One other challenge that follows along the line of needing a common language between imaging data is the need for more congruity between not only imaging datasets but molecular data and its corresponding image data. Apparently they are not an exact match. This is due to the fact that researchers are often not sure exactly where inside the tumor a tissue sample is coming from. There have been reports of huge molecular heterogeneity in some cases, such as one in which five biopsies from a single tissue sample reflected different molecular profiles. Gevaert says this crisis can be averted with image-guided biopsies to properly characterize the heterogeneity of cancers. This, of course, adds another level of imaging to the mix.

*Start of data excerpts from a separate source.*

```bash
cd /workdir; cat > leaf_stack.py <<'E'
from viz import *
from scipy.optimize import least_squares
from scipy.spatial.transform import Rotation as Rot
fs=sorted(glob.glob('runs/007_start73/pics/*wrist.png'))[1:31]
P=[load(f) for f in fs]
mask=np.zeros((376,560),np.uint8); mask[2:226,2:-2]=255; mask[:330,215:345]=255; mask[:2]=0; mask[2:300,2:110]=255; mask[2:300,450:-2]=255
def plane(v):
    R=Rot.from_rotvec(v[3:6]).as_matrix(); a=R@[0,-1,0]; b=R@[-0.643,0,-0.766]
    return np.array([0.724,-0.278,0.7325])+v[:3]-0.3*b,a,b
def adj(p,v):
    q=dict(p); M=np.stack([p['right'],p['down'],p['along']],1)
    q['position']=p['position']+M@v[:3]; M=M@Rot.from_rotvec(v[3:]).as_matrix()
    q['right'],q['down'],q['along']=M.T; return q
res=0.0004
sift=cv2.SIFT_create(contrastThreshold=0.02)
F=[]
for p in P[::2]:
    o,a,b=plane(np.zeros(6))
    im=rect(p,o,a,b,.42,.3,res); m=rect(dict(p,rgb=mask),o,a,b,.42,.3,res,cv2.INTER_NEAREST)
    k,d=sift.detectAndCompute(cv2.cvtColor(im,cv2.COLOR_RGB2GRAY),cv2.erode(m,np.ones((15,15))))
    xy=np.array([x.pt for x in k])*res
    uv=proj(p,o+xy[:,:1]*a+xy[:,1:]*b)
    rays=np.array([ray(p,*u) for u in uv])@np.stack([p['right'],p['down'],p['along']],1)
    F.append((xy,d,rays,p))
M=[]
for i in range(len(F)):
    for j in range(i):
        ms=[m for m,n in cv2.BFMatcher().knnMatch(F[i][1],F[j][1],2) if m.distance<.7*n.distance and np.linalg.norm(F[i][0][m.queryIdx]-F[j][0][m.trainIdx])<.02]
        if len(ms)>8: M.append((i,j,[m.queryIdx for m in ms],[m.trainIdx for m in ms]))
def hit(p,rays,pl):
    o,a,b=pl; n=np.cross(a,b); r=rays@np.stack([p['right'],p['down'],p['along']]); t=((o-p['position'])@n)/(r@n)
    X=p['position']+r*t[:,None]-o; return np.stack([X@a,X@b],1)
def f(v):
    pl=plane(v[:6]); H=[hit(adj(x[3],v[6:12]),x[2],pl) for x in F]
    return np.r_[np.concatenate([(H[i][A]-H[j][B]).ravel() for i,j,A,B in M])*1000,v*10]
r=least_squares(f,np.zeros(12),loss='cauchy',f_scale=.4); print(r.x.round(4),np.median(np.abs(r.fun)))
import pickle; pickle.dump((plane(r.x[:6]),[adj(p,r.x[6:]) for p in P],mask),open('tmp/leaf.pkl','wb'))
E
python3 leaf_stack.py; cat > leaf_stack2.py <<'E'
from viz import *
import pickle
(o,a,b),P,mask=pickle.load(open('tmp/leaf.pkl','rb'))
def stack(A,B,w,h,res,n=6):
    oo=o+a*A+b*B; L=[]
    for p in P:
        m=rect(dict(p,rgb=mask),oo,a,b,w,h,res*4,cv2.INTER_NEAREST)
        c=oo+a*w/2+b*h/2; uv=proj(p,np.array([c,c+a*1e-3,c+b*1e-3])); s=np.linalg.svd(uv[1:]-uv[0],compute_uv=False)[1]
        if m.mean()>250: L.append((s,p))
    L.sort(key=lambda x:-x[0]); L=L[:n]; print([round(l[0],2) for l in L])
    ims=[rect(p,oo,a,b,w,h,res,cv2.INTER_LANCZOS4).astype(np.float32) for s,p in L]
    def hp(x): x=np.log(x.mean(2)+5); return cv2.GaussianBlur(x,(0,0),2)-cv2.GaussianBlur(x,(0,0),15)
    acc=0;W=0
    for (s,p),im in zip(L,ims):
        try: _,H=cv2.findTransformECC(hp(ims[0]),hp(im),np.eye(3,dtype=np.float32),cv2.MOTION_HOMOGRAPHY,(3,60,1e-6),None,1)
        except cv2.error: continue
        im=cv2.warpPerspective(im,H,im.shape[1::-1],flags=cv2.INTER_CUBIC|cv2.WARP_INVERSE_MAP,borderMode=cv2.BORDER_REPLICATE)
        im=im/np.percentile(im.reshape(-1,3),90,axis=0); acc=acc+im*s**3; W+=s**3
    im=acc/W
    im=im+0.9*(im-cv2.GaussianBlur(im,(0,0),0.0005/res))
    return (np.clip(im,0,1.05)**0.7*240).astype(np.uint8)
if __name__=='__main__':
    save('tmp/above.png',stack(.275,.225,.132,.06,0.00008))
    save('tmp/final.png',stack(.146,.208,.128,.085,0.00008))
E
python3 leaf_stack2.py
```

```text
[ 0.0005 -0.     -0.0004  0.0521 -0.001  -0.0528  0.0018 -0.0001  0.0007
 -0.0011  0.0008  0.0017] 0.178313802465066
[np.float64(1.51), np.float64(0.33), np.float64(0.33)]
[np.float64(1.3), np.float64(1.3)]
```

“The idea is that imaging would actually help characterize the heterogeneity,” says Gevaert. Diagnostic imaging data represent the whole tumor. The biopsy represents only a part of the tumor. When there is immense heterogeneity, one or even multiple biopsies may not capture the driving genetic factors, such as EGFR (epidermal growth factor receptor), a well-known target in blood cancer, which is another type of cancer that is ripe for radiogenomics applications. If you have image-guided biopsies, you could capture the heterogeneity by taking samples of each area of the tumor and recording it.
“Due to the focus on different aspects of omics, the importance of the right location and phenotype is currently undervalued,” continues Kauczor. “The combination of image-based phenotyping and genomic analysis via radiogenomics provides a comprehensive approach in [personalized medicine]. In this context, medical imaging also has become essential in guiding tissue sampling for molecular profiling. In the next step, personalized diagnostic imaging and therapeutic approaches will be integrated through theranostics.”
The term theranostics represents an old concept that is only just now making real headway. This refers to molecular compounds that can be used for both diagnostic and therapeutic purposes to achieve increasingly targeted treatments and more precise disease staging and therapy monitoring. All of the omics and now nostics require advanced medical imaging to realize their full potential.